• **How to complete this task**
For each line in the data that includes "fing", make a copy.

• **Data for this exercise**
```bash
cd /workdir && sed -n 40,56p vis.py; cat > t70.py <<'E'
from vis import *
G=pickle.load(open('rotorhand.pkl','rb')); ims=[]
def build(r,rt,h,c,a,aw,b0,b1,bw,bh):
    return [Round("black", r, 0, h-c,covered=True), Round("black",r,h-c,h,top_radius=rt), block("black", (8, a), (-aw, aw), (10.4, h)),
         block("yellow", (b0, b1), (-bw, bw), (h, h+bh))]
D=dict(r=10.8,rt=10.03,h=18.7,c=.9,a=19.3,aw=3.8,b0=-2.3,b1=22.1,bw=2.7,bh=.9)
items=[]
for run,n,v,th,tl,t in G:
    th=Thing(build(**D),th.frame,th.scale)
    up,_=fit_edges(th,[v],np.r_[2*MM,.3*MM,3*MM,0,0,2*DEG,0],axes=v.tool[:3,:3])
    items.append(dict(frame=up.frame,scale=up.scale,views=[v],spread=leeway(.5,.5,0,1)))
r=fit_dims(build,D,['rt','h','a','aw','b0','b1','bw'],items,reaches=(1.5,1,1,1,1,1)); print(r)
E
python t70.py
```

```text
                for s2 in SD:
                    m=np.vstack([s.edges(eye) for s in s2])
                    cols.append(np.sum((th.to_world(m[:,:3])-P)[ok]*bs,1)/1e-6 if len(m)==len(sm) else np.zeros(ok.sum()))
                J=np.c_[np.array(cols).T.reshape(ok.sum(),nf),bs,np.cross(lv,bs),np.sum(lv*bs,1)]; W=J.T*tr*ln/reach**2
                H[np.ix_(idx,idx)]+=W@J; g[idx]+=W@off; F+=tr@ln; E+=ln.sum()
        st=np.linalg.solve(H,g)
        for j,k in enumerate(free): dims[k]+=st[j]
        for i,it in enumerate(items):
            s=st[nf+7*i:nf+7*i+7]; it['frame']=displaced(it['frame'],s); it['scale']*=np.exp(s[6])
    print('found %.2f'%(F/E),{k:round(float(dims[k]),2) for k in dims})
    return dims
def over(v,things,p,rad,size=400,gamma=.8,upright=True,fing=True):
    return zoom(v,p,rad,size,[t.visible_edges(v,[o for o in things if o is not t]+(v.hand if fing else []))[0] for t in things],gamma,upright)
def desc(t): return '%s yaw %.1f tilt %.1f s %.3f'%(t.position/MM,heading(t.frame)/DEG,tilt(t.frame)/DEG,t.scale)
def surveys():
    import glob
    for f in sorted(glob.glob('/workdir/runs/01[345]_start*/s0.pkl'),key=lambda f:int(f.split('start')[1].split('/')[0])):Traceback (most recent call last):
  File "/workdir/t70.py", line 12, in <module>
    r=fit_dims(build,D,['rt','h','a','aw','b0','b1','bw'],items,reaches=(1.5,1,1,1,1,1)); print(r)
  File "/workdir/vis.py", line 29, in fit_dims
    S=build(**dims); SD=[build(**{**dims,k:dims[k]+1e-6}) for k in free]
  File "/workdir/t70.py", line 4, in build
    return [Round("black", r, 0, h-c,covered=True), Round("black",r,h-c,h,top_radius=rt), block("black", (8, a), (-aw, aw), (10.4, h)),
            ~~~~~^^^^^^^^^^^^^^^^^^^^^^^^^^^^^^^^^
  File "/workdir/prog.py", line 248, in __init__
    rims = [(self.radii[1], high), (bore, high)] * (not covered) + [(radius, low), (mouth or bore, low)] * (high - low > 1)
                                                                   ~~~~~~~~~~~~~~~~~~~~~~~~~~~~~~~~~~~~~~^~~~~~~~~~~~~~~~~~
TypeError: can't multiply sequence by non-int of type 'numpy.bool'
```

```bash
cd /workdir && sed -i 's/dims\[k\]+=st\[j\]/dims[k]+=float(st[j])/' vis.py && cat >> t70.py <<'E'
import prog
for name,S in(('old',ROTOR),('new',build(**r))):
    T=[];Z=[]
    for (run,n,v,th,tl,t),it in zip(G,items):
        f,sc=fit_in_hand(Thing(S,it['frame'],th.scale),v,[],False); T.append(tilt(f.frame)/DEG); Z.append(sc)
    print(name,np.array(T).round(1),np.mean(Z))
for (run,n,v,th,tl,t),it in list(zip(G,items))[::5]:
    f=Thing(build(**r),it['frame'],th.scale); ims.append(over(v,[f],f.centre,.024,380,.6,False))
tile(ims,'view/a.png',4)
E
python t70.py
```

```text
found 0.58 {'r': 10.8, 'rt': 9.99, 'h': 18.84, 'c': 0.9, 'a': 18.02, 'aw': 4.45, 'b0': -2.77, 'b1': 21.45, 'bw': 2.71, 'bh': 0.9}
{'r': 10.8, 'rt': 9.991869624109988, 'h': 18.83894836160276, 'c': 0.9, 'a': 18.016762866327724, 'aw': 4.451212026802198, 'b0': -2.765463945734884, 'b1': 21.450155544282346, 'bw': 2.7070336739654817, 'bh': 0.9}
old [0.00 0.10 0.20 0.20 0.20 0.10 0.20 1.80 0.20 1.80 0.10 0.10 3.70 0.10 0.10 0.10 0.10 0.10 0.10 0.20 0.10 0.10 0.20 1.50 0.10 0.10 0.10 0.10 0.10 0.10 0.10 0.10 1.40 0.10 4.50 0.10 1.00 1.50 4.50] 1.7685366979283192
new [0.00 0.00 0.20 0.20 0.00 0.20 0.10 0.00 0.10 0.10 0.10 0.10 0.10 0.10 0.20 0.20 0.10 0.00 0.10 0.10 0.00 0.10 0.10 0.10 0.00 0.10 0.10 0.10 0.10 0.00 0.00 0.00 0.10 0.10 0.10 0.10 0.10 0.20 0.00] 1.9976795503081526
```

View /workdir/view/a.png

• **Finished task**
def over(v,things,p,rad,size=400,gamma=.8,upright=True,fing=True):
    return zoom(v,p,rad,size,[t.visible_edges(v,[o for o in things if o is not t]+(v.hand if fing else []))[0] for t in things],gamma,upright)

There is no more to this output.